SyntaxHighlighter

Tuesday 23 July 2013

Day 31: ExportJPEGs automation

ExportJPEGs automation

The user has to perform some fine tuning of the export jpeg parameters in order for an acceptable rotating head to be exported.

This is because every single head coming from 123D Catch is widely different in terms of its size, its orientation (luckily they are only either the right way up, or upside down, so it isn't too difficult to normalize the orientation), and its vertical position and therefore the camera in the ExportJPEGs program must be set in the right place for every head, to give consistent images overall.

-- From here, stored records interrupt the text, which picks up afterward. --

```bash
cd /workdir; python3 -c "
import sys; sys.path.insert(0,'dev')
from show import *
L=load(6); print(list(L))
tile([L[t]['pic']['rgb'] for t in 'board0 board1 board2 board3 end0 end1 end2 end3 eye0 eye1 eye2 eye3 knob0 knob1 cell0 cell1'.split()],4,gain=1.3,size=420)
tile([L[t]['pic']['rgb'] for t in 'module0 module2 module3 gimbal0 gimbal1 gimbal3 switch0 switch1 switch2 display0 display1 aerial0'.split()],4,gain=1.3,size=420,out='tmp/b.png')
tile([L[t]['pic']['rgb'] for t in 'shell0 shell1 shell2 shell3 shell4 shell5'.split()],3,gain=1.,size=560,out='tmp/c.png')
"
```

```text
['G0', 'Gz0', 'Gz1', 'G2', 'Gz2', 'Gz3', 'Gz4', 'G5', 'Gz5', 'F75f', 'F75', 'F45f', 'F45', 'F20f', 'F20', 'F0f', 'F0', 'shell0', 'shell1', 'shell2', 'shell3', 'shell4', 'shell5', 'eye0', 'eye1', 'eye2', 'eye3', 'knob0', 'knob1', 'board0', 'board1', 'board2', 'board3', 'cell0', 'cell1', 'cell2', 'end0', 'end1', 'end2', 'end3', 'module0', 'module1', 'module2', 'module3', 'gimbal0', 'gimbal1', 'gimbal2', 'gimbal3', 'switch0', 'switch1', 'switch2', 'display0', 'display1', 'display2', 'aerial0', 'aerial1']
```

The best way to manage this user input is via a GUI. The program could run and display a test image of the model, the user changes parameters in the GUI and the test image updates itself. When satisfied, the user hits the "Export" button and the JPEGs are output.

So today, I made GUIs.

Need to incorporate exporting of JPEGs into Goblin XNA so that I can use Goblin's GUI wrappers and easy to use GUI features. Trying to manually work out WinForms would take too long.

Implemented the writing to alternate render target and dumping that target to a JPEG feature. The dumped images show the GUI display correctly, but do not show the rotating shape in the centre at all.

I'm using the Scene.RenderScene() method to draw the scene to the rendertarget. Normally you use Scene.Draw() but that also updates all physics etc that you want to update on a frame, in comparison RenderScene just draws the scene as is without updating anything (which is what we want, we will be drawing the scene 36 times on a single frame, each time rotate the model 10 degrees).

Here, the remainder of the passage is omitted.